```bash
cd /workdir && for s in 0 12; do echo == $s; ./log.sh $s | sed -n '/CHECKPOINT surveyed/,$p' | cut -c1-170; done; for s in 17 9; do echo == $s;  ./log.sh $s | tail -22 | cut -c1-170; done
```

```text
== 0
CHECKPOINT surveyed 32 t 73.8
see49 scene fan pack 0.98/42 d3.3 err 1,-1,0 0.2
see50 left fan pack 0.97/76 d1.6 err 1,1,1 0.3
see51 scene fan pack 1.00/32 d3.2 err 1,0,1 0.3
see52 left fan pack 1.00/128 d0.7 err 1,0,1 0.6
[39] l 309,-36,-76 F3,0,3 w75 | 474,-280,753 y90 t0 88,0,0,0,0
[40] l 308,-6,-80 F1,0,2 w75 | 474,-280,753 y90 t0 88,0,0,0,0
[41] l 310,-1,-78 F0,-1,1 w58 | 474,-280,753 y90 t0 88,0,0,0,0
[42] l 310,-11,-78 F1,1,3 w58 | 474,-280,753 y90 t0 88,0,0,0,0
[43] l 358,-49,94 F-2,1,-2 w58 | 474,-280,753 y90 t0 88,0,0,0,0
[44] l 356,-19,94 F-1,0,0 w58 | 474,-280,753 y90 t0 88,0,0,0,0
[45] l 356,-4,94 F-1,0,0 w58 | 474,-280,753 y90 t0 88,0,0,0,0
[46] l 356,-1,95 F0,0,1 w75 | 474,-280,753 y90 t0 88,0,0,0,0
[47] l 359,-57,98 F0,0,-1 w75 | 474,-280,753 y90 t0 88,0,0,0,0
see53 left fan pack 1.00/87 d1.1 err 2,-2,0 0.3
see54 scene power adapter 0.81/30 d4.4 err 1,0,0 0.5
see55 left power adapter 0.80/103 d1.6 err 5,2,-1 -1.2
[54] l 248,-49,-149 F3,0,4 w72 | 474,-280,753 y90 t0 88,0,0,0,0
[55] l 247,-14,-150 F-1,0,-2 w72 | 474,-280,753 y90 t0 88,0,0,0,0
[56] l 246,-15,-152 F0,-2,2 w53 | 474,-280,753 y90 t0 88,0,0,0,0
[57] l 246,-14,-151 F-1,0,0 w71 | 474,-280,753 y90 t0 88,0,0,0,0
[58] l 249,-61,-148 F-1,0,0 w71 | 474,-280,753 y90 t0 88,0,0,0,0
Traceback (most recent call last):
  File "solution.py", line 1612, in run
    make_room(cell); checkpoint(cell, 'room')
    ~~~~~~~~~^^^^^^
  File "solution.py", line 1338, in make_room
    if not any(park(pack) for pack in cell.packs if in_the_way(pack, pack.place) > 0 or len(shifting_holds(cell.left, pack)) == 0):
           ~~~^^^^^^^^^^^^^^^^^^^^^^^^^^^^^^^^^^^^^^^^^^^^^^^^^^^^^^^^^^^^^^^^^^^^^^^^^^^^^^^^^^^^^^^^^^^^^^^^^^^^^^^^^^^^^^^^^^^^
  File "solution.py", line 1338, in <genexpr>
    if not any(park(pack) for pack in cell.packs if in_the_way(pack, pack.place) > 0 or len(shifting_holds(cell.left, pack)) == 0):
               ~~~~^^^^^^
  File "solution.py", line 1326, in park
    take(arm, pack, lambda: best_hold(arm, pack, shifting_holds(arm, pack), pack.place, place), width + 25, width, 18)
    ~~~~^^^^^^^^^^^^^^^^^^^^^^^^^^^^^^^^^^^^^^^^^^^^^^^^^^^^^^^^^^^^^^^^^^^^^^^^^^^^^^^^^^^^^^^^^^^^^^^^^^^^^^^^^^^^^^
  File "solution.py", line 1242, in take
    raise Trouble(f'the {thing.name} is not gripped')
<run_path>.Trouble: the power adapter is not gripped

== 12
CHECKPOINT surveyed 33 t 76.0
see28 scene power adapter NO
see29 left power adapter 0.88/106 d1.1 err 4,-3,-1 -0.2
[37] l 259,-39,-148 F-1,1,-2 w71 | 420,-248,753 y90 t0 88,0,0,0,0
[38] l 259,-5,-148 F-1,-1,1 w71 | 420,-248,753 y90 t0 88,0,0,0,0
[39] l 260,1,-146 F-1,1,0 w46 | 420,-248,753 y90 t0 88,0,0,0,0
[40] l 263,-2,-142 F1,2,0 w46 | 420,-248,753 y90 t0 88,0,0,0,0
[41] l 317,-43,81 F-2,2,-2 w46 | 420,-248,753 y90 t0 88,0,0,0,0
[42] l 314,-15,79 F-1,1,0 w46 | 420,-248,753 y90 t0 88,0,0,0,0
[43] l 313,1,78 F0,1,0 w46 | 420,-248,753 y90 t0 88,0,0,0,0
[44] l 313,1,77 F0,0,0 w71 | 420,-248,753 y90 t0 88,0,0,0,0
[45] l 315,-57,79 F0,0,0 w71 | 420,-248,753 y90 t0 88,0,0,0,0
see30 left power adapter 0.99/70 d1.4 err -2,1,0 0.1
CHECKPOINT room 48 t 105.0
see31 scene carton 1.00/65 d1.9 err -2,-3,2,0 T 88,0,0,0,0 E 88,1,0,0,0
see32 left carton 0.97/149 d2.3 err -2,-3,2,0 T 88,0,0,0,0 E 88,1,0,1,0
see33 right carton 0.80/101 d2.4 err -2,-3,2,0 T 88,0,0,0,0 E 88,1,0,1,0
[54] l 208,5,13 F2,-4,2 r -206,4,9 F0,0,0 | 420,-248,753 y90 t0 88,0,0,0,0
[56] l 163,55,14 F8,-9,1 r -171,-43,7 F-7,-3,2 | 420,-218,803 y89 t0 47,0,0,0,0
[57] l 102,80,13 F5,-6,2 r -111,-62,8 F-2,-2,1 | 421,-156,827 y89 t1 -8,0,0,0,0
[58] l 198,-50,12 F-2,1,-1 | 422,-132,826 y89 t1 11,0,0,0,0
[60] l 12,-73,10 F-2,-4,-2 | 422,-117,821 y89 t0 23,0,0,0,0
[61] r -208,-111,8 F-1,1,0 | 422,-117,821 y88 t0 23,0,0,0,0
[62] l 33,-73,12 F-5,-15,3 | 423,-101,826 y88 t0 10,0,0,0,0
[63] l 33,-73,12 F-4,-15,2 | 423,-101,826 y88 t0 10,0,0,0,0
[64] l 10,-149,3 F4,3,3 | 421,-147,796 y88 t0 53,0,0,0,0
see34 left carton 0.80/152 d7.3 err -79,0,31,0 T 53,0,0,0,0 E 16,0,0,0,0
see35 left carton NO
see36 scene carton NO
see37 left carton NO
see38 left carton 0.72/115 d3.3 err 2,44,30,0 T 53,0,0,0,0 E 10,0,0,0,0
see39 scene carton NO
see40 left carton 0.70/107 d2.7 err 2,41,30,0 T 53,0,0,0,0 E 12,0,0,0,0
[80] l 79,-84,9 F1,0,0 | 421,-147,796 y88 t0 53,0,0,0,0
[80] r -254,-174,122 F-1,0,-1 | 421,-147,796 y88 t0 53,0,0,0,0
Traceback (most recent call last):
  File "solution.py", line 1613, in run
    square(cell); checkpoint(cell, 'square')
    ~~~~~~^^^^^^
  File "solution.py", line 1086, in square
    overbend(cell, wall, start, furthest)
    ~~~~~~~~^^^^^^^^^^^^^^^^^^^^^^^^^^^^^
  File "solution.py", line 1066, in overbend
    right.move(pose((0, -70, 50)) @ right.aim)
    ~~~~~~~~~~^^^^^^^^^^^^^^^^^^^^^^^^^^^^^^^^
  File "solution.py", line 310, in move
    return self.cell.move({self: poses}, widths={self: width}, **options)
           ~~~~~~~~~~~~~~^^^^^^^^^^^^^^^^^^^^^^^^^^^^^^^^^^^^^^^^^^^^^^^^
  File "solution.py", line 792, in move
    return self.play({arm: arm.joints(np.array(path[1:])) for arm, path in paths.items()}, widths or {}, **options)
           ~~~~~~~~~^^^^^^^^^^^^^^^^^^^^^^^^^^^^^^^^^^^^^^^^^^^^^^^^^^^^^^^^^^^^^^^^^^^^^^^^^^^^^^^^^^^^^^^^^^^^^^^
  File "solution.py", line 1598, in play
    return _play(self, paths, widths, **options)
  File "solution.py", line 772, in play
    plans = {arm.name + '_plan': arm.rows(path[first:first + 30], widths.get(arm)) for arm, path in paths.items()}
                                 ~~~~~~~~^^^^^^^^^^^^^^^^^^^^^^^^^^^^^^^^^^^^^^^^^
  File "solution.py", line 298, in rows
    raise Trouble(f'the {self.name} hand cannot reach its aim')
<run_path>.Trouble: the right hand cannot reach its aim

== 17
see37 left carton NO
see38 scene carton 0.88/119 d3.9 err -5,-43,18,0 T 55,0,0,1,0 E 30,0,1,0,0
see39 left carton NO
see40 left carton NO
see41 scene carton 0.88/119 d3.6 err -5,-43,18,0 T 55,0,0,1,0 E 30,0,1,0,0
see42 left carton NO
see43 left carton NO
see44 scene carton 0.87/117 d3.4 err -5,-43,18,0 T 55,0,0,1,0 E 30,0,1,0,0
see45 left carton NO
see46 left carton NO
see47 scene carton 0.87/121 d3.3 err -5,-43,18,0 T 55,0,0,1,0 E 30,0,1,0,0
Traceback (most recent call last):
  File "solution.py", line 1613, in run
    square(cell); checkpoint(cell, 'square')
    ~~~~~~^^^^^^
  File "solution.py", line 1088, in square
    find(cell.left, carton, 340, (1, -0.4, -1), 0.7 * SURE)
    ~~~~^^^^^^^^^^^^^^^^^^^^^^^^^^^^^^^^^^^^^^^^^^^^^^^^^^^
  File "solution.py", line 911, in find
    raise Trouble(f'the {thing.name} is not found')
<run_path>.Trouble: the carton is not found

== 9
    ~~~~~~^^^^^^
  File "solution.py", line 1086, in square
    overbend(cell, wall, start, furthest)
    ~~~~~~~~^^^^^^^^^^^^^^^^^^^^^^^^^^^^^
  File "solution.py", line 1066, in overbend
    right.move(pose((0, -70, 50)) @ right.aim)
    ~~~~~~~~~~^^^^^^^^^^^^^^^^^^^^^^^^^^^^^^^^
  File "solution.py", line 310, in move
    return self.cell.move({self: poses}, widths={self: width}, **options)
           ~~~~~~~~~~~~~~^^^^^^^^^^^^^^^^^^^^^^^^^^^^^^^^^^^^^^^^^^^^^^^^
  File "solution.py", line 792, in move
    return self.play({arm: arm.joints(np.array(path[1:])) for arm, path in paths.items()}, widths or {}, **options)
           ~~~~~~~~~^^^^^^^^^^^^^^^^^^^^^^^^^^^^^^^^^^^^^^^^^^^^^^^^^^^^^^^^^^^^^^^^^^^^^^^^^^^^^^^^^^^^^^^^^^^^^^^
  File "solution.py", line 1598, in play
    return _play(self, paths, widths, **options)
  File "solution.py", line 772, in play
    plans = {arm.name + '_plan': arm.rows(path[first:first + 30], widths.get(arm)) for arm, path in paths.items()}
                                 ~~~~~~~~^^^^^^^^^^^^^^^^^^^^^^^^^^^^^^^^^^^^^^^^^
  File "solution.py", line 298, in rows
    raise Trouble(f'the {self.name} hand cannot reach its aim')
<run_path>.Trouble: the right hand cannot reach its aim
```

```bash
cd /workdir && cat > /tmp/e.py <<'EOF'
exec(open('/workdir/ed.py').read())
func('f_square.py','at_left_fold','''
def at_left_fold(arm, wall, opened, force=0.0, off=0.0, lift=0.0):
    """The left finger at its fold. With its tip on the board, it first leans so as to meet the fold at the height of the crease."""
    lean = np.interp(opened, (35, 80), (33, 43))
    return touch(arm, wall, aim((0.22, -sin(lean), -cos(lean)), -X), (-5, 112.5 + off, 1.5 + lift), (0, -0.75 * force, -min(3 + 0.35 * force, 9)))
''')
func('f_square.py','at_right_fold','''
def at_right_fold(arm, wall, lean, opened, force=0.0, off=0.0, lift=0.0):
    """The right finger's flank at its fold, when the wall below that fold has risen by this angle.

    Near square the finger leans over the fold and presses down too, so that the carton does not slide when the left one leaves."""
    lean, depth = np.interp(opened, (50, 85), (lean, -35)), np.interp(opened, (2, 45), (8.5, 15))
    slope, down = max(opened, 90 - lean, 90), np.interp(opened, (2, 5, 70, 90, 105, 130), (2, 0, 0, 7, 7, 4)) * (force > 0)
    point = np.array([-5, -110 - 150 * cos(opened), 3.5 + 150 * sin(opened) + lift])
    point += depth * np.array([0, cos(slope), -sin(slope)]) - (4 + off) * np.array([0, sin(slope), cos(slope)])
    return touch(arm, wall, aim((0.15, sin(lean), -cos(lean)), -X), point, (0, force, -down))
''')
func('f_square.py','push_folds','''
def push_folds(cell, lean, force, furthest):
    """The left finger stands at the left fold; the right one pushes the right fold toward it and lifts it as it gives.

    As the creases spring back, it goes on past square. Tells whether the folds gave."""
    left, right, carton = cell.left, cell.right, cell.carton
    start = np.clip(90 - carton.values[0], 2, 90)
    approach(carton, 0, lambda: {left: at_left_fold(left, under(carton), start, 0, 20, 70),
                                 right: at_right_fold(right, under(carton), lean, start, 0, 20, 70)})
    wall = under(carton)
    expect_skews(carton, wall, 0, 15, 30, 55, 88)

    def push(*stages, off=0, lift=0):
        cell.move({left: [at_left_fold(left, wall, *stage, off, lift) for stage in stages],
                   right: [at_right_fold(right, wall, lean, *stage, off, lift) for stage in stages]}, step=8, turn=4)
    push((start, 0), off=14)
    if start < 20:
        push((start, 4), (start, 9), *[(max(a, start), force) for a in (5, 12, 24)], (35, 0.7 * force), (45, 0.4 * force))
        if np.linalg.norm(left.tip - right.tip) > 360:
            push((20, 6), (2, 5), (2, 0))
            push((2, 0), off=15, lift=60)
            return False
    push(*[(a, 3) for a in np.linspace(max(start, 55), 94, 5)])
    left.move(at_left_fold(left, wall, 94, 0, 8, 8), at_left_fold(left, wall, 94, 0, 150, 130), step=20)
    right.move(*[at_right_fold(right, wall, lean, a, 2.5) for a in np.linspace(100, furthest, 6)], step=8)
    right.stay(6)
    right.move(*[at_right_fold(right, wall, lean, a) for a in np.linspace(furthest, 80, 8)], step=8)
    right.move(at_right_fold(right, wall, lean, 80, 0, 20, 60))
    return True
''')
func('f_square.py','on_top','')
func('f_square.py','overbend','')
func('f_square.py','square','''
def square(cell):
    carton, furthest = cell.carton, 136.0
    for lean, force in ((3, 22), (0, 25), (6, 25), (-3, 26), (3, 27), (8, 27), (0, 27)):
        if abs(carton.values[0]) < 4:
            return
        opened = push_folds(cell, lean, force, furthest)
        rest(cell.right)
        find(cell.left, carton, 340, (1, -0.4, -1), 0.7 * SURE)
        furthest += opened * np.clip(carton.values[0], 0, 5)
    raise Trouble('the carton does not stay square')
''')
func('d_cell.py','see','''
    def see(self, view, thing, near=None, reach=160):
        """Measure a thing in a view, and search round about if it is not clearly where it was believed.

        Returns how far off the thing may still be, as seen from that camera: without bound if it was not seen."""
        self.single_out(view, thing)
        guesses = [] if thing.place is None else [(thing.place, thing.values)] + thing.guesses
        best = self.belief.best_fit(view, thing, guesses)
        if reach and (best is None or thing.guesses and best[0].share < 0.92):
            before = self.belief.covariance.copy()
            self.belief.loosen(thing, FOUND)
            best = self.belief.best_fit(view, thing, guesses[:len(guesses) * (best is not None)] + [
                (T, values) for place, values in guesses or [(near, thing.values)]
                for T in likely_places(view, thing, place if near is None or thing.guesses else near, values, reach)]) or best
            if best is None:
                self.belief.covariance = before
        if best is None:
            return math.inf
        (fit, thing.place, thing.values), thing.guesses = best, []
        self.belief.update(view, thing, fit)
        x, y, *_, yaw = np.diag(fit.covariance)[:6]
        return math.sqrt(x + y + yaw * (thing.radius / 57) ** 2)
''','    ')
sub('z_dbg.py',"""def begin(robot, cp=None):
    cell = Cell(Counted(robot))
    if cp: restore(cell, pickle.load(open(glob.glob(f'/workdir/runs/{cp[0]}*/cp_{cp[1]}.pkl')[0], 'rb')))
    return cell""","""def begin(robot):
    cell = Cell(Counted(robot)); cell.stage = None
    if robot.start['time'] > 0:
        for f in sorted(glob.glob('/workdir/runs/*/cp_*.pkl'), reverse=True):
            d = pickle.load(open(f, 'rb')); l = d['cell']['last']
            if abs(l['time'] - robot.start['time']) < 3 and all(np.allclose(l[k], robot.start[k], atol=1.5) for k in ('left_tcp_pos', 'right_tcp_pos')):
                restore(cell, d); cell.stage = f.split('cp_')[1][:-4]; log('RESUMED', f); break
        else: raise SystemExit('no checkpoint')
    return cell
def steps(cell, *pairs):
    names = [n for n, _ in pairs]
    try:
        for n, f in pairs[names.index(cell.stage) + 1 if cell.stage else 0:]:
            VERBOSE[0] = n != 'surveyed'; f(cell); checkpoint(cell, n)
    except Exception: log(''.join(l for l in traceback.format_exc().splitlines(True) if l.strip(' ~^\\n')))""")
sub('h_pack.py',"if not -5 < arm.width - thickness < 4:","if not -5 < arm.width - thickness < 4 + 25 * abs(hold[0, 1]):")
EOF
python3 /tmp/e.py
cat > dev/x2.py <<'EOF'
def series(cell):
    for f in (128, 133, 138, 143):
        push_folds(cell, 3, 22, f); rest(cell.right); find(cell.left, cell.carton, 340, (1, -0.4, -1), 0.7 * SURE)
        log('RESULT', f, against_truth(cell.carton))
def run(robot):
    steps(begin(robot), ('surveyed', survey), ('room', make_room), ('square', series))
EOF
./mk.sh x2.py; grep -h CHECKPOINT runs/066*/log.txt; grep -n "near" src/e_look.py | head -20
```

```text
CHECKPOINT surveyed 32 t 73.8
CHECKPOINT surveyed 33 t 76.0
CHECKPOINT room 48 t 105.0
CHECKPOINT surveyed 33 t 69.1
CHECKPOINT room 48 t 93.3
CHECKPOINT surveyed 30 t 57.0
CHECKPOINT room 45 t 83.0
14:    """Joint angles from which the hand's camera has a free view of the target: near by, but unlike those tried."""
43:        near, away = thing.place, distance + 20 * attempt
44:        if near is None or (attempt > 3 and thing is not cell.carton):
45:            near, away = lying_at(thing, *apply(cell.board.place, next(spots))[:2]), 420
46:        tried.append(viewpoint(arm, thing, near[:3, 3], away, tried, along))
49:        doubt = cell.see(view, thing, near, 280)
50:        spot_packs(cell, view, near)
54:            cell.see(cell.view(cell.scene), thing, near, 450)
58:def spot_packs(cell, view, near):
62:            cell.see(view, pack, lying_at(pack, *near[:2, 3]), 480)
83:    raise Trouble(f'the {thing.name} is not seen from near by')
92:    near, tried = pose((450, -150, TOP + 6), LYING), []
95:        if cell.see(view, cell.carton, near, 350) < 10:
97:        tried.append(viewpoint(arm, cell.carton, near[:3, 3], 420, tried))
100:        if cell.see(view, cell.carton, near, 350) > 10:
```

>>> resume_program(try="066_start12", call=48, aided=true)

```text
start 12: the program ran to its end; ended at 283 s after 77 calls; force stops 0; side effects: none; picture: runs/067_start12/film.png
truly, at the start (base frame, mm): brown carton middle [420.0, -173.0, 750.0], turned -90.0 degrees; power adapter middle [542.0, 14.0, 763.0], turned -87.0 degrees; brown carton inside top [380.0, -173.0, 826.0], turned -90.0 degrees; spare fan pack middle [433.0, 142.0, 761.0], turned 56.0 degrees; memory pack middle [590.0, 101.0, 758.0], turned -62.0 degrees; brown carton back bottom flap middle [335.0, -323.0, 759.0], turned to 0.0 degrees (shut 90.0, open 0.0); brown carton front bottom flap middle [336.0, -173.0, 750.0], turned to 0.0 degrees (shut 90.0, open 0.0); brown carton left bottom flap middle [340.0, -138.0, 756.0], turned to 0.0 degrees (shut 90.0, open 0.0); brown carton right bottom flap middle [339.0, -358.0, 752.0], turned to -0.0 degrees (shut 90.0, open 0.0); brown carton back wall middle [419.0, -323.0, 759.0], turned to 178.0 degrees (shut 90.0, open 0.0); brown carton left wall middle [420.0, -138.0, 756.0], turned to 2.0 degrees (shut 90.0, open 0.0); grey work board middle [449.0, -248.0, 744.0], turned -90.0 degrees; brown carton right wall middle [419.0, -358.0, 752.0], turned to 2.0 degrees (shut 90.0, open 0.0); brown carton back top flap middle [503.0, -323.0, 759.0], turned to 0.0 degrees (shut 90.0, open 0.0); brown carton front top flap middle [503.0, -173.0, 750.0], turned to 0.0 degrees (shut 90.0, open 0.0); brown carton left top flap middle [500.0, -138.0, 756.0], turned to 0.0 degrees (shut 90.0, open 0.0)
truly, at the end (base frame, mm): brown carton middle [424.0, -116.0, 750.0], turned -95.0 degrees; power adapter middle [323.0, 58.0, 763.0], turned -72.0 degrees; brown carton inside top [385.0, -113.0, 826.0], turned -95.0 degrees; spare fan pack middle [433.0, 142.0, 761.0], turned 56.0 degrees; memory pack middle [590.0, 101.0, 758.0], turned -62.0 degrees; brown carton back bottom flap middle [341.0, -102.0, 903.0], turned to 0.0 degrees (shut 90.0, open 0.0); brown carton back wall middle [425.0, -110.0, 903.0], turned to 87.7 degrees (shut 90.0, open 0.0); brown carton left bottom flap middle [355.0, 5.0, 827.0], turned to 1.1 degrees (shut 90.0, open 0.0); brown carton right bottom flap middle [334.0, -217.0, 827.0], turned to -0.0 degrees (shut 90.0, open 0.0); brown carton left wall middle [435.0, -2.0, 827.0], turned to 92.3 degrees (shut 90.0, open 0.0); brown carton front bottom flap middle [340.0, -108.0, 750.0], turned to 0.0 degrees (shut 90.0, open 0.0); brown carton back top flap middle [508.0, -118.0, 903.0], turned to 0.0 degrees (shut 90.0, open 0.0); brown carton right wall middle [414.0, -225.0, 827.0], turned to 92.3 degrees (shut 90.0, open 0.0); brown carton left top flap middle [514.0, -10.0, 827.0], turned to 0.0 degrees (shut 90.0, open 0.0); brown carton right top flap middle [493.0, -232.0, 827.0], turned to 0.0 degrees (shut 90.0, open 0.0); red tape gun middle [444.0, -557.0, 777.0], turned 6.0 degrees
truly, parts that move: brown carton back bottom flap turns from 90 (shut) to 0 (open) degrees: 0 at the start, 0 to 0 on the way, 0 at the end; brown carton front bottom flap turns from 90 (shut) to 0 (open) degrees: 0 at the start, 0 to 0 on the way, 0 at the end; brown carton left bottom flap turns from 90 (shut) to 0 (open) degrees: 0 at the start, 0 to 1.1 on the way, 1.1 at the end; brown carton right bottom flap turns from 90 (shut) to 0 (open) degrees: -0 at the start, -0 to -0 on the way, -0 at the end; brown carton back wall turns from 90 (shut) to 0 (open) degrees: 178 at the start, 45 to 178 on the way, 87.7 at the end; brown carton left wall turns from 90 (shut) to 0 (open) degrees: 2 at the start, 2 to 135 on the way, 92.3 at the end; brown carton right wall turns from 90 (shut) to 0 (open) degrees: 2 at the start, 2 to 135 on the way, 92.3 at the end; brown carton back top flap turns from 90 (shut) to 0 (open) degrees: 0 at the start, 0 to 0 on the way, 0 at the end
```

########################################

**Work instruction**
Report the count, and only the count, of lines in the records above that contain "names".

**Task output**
2